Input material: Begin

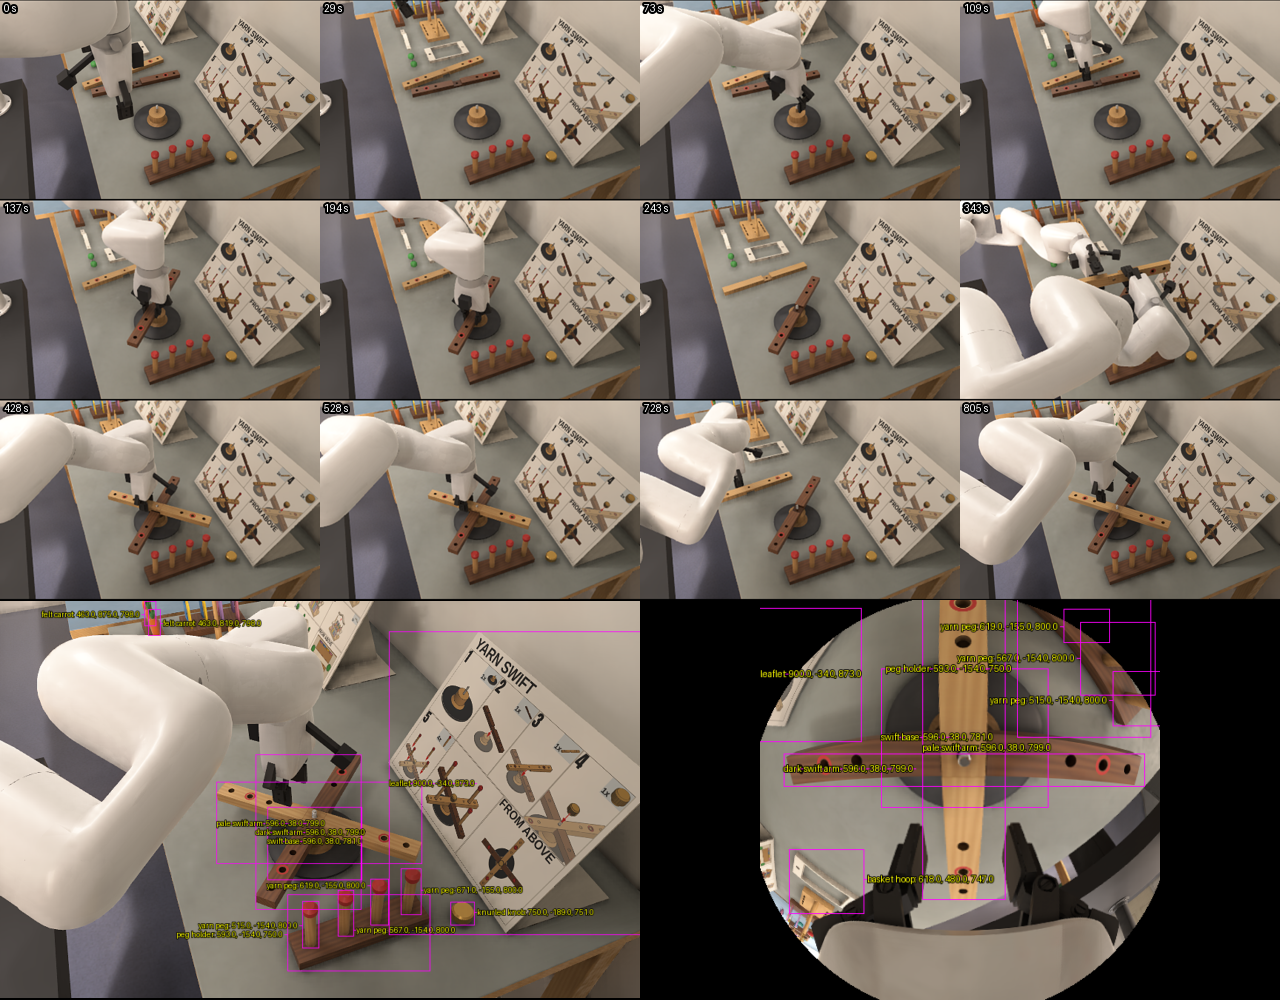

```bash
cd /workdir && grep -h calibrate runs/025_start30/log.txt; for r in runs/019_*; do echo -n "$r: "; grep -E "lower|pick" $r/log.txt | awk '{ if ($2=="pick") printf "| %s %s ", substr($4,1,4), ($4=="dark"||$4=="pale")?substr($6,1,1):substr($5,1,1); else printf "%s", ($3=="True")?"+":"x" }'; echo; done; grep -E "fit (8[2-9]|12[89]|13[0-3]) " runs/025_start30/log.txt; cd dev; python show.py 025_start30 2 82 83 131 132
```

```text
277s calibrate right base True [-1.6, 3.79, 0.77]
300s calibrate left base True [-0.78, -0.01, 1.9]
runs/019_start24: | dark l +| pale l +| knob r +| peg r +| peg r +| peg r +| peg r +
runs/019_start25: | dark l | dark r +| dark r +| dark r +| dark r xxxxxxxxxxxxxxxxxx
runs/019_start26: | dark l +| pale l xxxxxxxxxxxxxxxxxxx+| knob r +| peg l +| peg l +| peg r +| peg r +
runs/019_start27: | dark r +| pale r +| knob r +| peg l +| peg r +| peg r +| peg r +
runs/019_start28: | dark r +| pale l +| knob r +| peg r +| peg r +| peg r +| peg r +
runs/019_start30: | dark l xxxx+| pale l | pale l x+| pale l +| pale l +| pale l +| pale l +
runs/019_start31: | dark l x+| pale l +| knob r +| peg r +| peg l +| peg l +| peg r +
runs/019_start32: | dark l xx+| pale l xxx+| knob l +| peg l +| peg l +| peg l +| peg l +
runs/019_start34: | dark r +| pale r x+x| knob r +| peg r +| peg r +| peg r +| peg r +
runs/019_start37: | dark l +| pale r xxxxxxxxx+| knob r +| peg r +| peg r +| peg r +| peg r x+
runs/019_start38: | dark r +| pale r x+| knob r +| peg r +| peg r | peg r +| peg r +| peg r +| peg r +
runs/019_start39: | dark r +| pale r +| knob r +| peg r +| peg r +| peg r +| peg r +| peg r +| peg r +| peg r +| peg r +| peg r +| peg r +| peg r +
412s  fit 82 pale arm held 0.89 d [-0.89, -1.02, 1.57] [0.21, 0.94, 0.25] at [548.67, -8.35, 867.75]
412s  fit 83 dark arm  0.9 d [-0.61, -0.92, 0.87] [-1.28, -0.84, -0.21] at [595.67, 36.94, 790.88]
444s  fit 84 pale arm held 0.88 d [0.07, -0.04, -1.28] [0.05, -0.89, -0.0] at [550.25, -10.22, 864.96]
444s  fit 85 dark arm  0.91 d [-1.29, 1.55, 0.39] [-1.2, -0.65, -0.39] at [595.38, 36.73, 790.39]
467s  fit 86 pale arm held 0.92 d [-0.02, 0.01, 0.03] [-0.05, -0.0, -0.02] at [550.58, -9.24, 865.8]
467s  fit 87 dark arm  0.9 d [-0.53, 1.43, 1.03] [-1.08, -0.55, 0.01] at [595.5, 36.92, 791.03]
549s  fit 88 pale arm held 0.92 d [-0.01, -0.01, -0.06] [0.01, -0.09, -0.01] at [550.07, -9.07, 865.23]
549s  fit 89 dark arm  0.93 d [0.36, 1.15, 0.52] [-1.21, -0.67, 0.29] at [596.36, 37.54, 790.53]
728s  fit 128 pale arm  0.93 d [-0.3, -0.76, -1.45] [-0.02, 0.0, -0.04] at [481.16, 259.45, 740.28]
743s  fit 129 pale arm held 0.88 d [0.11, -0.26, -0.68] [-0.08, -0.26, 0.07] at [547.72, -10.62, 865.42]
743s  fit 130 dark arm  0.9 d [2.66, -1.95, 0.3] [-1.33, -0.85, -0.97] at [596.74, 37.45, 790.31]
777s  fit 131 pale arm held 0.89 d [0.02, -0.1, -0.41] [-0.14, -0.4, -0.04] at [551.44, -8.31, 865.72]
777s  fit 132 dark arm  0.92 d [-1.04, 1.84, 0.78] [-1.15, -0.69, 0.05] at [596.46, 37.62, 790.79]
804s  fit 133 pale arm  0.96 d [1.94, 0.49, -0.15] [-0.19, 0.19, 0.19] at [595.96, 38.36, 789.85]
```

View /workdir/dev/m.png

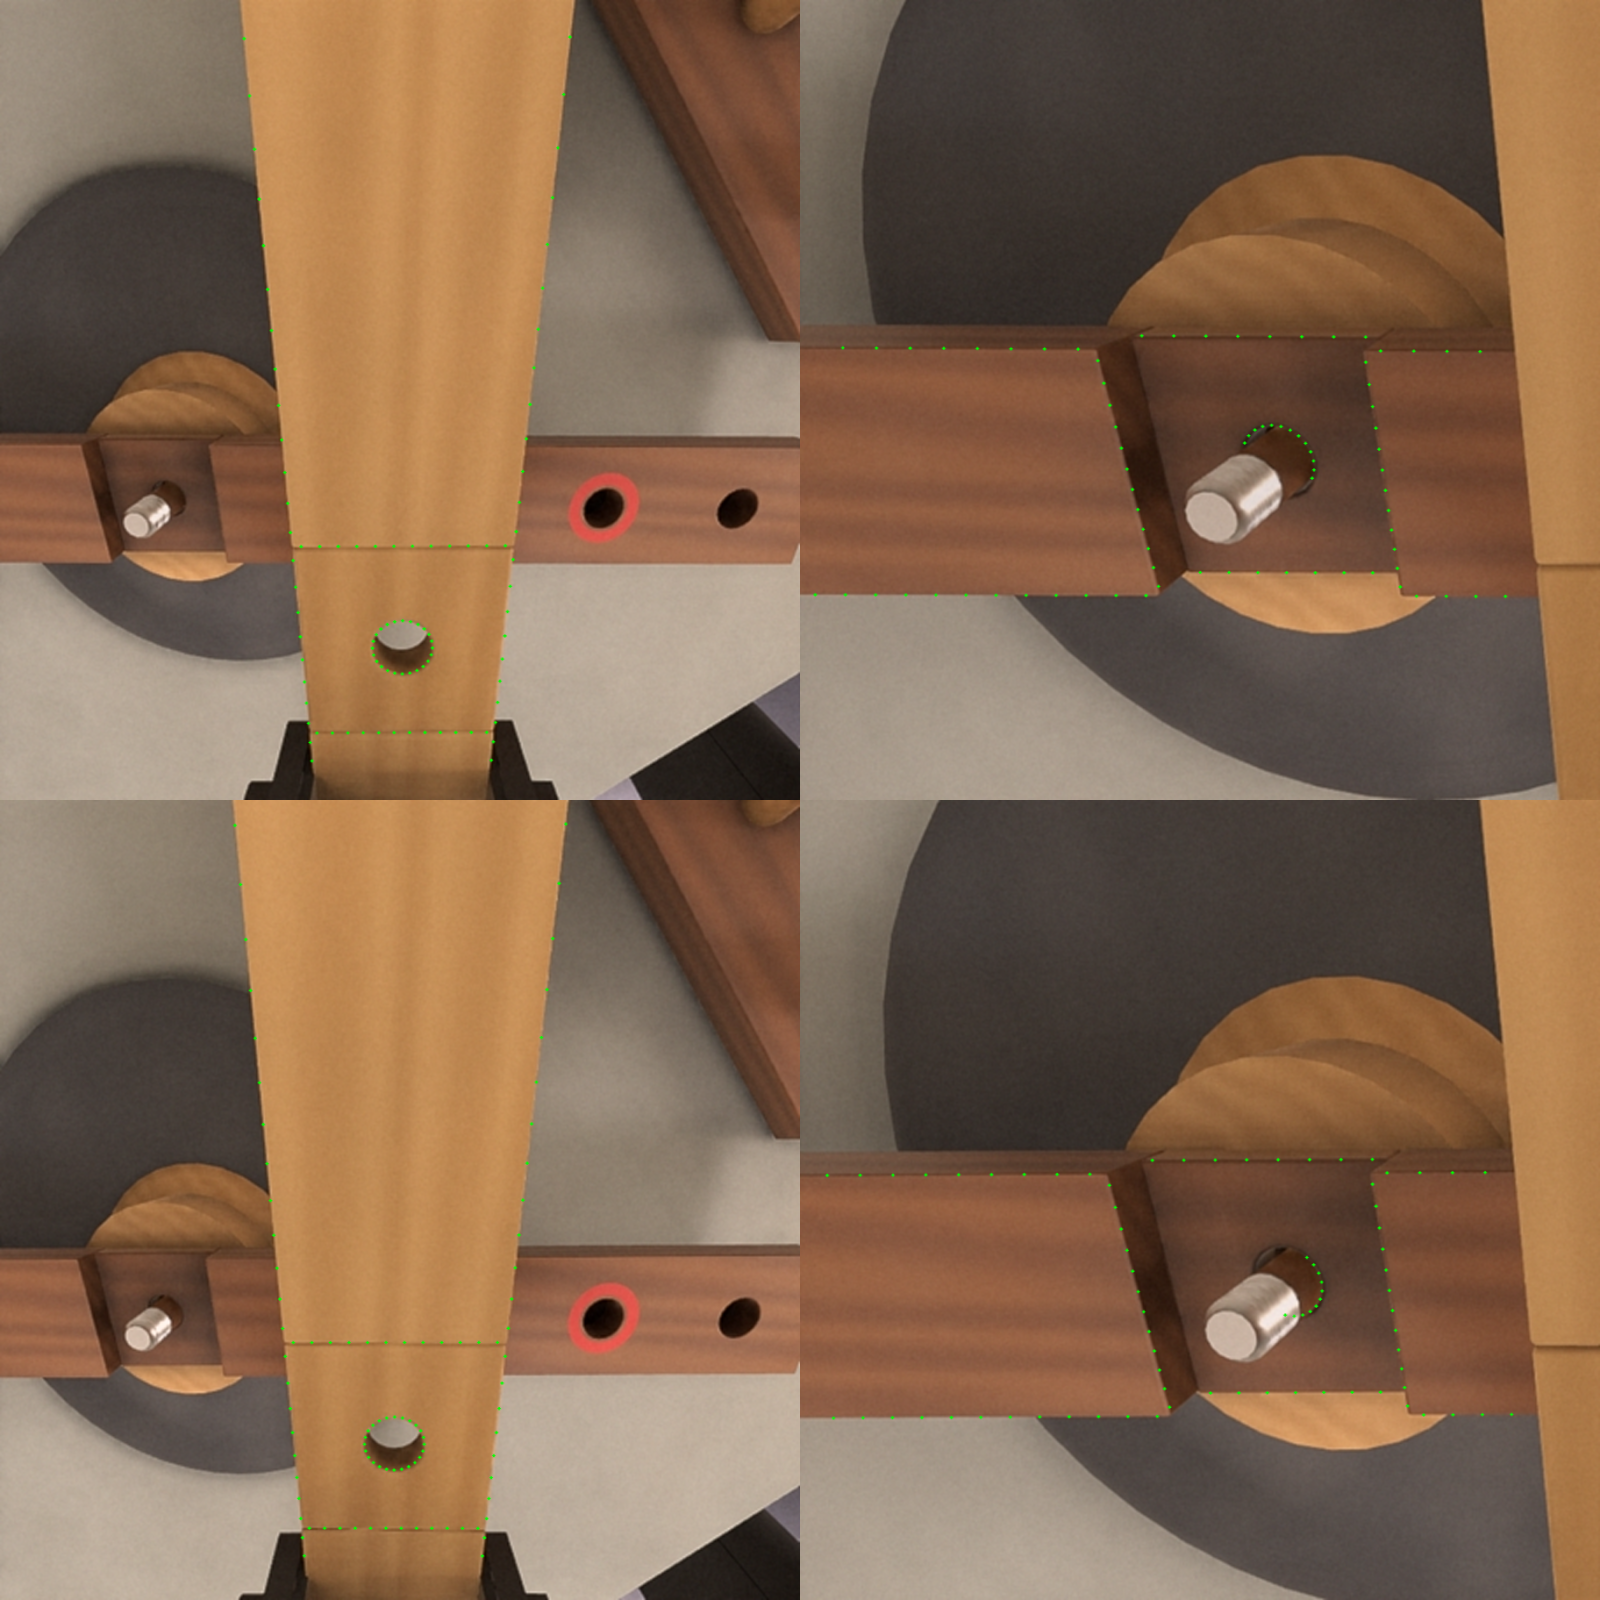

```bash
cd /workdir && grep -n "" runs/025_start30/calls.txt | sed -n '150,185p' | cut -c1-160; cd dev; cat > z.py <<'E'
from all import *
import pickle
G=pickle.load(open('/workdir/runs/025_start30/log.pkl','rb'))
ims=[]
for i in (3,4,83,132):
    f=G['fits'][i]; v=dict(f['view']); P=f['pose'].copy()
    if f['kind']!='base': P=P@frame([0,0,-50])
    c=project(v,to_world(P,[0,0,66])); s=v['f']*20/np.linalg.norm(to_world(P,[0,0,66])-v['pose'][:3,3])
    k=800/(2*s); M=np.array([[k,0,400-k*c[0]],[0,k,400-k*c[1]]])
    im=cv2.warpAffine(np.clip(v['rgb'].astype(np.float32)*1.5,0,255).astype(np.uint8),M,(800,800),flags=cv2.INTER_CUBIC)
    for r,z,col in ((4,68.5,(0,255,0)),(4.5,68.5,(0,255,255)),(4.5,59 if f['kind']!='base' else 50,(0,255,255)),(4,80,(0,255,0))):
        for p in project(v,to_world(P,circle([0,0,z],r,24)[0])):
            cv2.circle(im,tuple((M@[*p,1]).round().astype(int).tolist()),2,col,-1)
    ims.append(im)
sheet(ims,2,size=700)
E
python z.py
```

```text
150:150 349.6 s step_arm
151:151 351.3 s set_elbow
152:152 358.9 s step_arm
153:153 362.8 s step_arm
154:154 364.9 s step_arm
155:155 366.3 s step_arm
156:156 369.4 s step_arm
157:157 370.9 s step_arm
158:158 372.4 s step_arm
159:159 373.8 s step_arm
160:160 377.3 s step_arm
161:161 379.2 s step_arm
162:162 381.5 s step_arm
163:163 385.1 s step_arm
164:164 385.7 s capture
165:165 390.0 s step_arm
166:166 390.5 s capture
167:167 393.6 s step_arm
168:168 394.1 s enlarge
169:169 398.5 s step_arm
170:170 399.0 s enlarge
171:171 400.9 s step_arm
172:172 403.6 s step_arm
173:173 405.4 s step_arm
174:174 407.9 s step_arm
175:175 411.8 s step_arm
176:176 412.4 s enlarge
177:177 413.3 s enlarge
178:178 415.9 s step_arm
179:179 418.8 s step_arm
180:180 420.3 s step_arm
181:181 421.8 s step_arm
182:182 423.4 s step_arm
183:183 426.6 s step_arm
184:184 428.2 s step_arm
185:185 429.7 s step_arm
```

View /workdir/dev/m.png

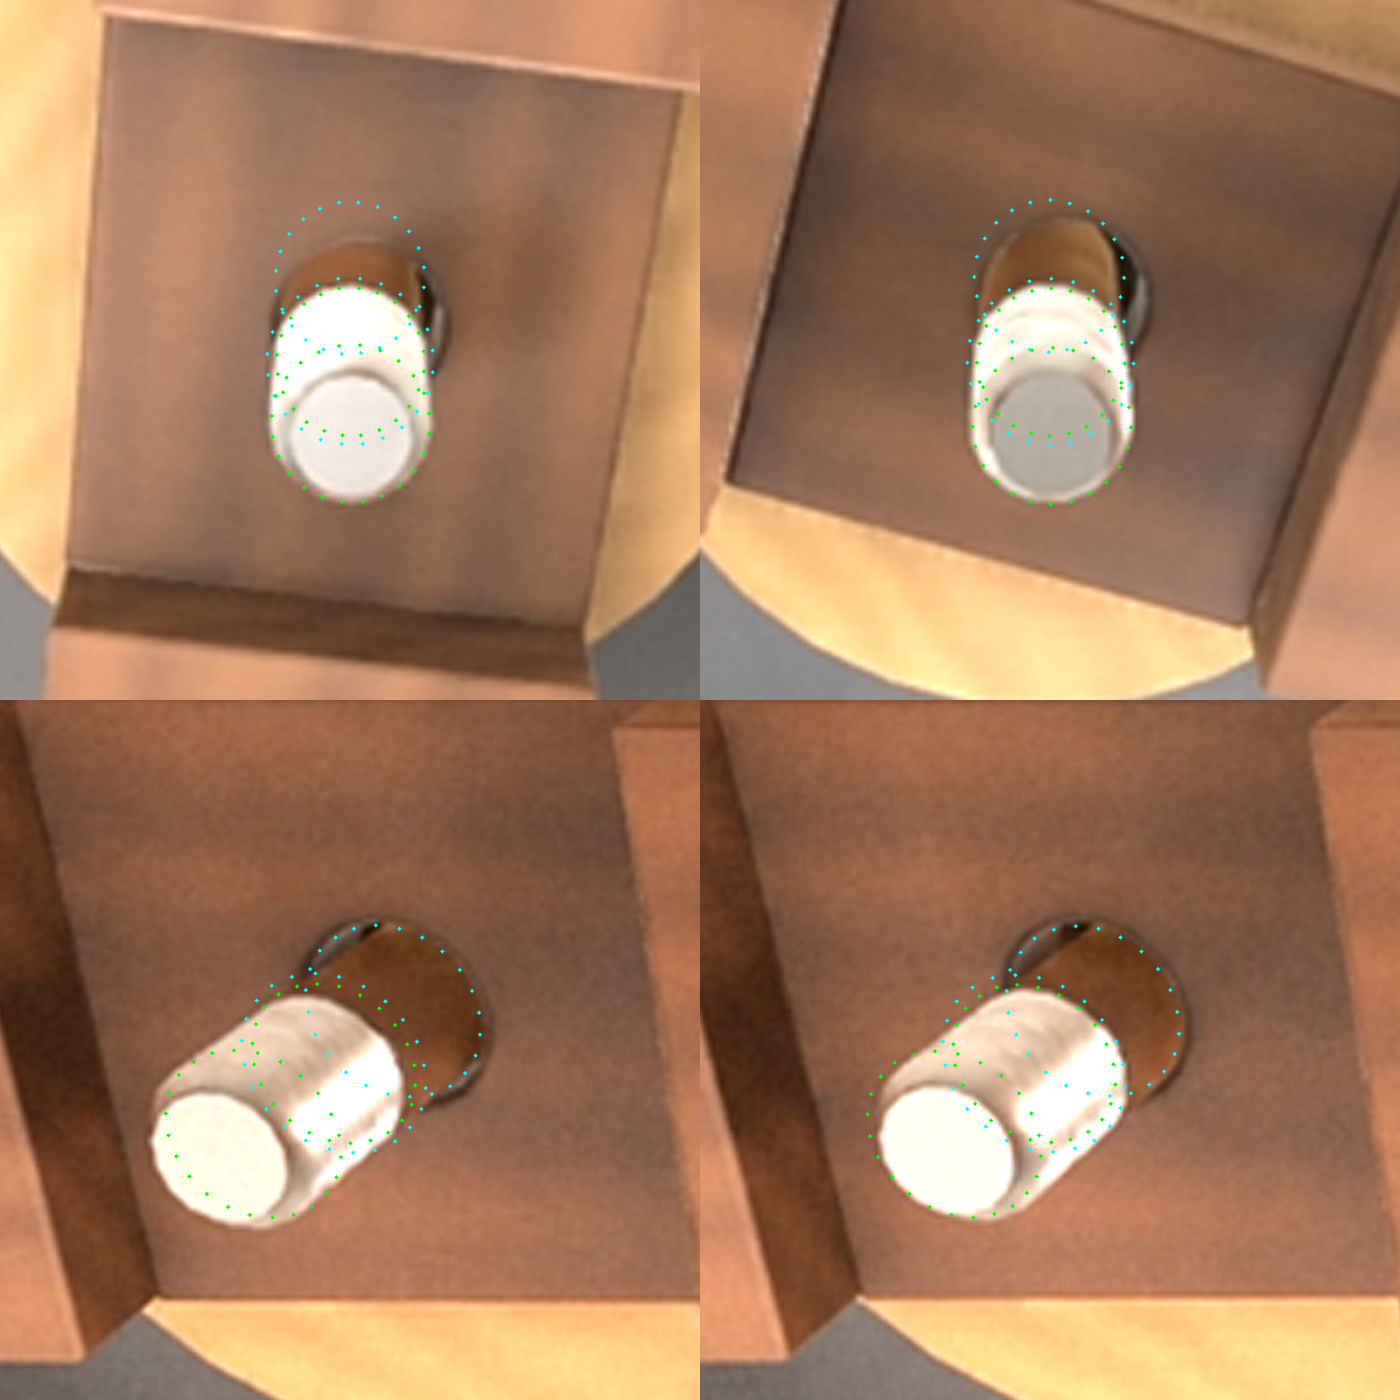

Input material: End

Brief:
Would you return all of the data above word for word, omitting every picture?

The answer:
```bash
cd /workdir && grep -h calibrate runs/025_start30/log.txt; for r in runs/019_*; do echo -n "$r: "; grep -E "lower|pick" $r/log.txt | awk '{ if ($2=="pick") printf "| %s %s ", substr($4,1,4), ($4=="dark"||$4=="pale")?substr($6,1,1):substr($5,1,1); else printf "%s", ($3=="True")?"+":"x" }'; echo; done; grep -E "fit (8[2-9]|12[89]|13[0-3]) " runs/025_start30/log.txt; cd dev; python show.py 025_start30 2 82 83 131 132
```

```text
277s calibrate right base True [-1.6, 3.79, 0.77]
300s calibrate left base True [-0.78, -0.01, 1.9]
runs/019_start24: | dark l +| pale l +| knob r +| peg r +| peg r +| peg r +| peg r +
runs/019_start25: | dark l | dark r +| dark r +| dark r +| dark r xxxxxxxxxxxxxxxxxx
runs/019_start26: | dark l +| pale l xxxxxxxxxxxxxxxxxxx+| knob r +| peg l +| peg l +| peg r +| peg r +
runs/019_start27: | dark r +| pale r +| knob r +| peg l +| peg r +| peg r +| peg r +
runs/019_start28: | dark r +| pale l +| knob r +| peg r +| peg r +| peg r +| peg r +
runs/019_start30: | dark l xxxx+| pale l | pale l x+| pale l +| pale l +| pale l +| pale l +
runs/019_start31: | dark l x+| pale l +| knob r +| peg r +| peg l +| peg l +| peg r +
runs/019_start32: | dark l xx+| pale l xxx+| knob l +| peg l +| peg l +| peg l +| peg l +
runs/019_start34: | dark r +| pale r x+x| knob r +| peg r +| peg r +| peg r +| peg r +
runs/019_start37: | dark l +| pale r xxxxxxxxx+| knob r +| peg r +| peg r +| peg r +| peg r x+
runs/019_start38: | dark r +| pale r x+| knob r +| peg r +| peg r | peg r +| peg r +| peg r +| peg r +
runs/019_start39: | dark r +| pale r +| knob r +| peg r +| peg r +| peg r +| peg r +| peg r +| peg r +| peg r +| peg r +| peg r +| peg r +| peg r +
412s  fit 82 pale arm held 0.89 d [-0.89, -1.02, 1.57] [0.21, 0.94, 0.25] at [548.67, -8.35, 867.75]
412s  fit 83 dark arm  0.9 d [-0.61, -0.92, 0.87] [-1.28, -0.84, -0.21] at [595.67, 36.94, 790.88]
444s  fit 84 pale arm held 0.88 d [0.07, -0.04, -1.28] [0.05, -0.89, -0.0] at [550.25, -10.22, 864.96]
444s  fit 85 dark arm  0.91 d [-1.29, 1.55, 0.39] [-1.2, -0.65, -0.39] at [595.38, 36.73, 790.39]
467s  fit 86 pale arm held 0.92 d [-0.02, 0.01, 0.03] [-0.05, -0.0, -0.02] at [550.58, -9.24, 865.8]
467s  fit 87 dark arm  0.9 d [-0.53, 1.43, 1.03] [-1.08, -0.55, 0.01] at [595.5, 36.92, 791.03]
549s  fit 88 pale arm held 0.92 d [-0.01, -0.01, -0.06] [0.01, -0.09, -0.01] at [550.07, -9.07, 865.23]
549s  fit 89 dark arm  0.93 d [0.36, 1.15, 0.52] [-1.21, -0.67, 0.29] at [596.36, 37.54, 790.53]
728s  fit 128 pale arm  0.93 d [-0.3, -0.76, -1.45] [-0.02, 0.0, -0.04] at [481.16, 259.45, 740.28]
743s  fit 129 pale arm held 0.88 d [0.11, -0.26, -0.68] [-0.08, -0.26, 0.07] at [547.72, -10.62, 865.42]
743s  fit 130 dark arm  0.9 d [2.66, -1.95, 0.3] [-1.33, -0.85, -0.97] at [596.74, 37.45, 790.31]
777s  fit 131 pale arm held 0.89 d [0.02, -0.1, -0.41] [-0.14, -0.4, -0.04] at [551.44, -8.31, 865.72]
777s  fit 132 dark arm  0.92 d [-1.04, 1.84, 0.78] [-1.15, -0.69, 0.05] at [596.46, 37.62, 790.79]
804s  fit 133 pale arm  0.96 d [1.94, 0.49, -0.15] [-0.19, 0.19, 0.19] at [595.96, 38.36, 789.85]
```

View /workdir/dev/m.png


```bash
cd /workdir && grep -n "" runs/025_start30/calls.txt | sed -n '150,185p' | cut -c1-160; cd dev; cat > z.py <<'E'
from all import *
import pickle
G=pickle.load(open('/workdir/runs/025_start30/log.pkl','rb'))
ims=[]
for i in (3,4,83,132):
    f=G['fits'][i]; v=dict(f['view']); P=f['pose'].copy()
    if f['kind']!='base': P=P@frame([0,0,-50])
    c=project(v,to_world(P,[0,0,66])); s=v['f']*20/np.linalg.norm(to_world(P,[0,0,66])-v['pose'][:3,3])
    k=800/(2*s); M=np.array([[k,0,400-k*c[0]],[0,k,400-k*c[1]]])
    im=cv2.warpAffine(np.clip(v['rgb'].astype(np.float32)*1.5,0,255).astype(np.uint8),M,(800,800),flags=cv2.INTER_CUBIC)
    for r,z,col in ((4,68.5,(0,255,0)),(4.5,68.5,(0,255,255)),(4.5,59 if f['kind']!='base' else 50,(0,255,255)),(4,80,(0,255,0))):
        for p in project(v,to_world(P,circle([0,0,z],r,24)[0])):
            cv2.circle(im,tuple((M@[*p,1]).round().astype(int).tolist()),2,col,-1)
    ims.append(im)
sheet(ims,2,size=700)
E
python z.py
```

```text
150:150 349.6 s step_arm
151:151 351.3 s set_elbow
152:152 358.9 s step_arm
153:153 362.8 s step_arm
154:154 364.9 s step_arm
155:155 366.3 s step_arm
156:156 369.4 s step_arm
157:157 370.9 s step_arm
158:158 372.4 s step_arm
159:159 373.8 s step_arm
160:160 377.3 s step_arm
161:161 379.2 s step_arm
162:162 381.5 s step_arm
163:163 385.1 s step_arm
164:164 385.7 s capture
165:165 390.0 s step_arm
166:166 390.5 s capture
167:167 393.6 s step_arm
168:168 394.1 s enlarge
169:169 398.5 s step_arm
170:170 399.0 s enlarge
171:171 400.9 s step_arm
172:172 403.6 s step_arm
173:173 405.4 s step_arm
174:174 407.9 s step_arm
175:175 411.8 s step_arm
176:176 412.4 s enlarge
177:177 413.3 s enlarge
178:178 415.9 s step_arm
179:179 418.8 s step_arm
180:180 420.3 s step_arm
181:181 421.8 s step_arm
182:182 423.4 s step_arm
183:183 426.6 s step_arm
184:184 428.2 s step_arm
185:185 429.7 s step_arm
```

View /workdir/dev/m.png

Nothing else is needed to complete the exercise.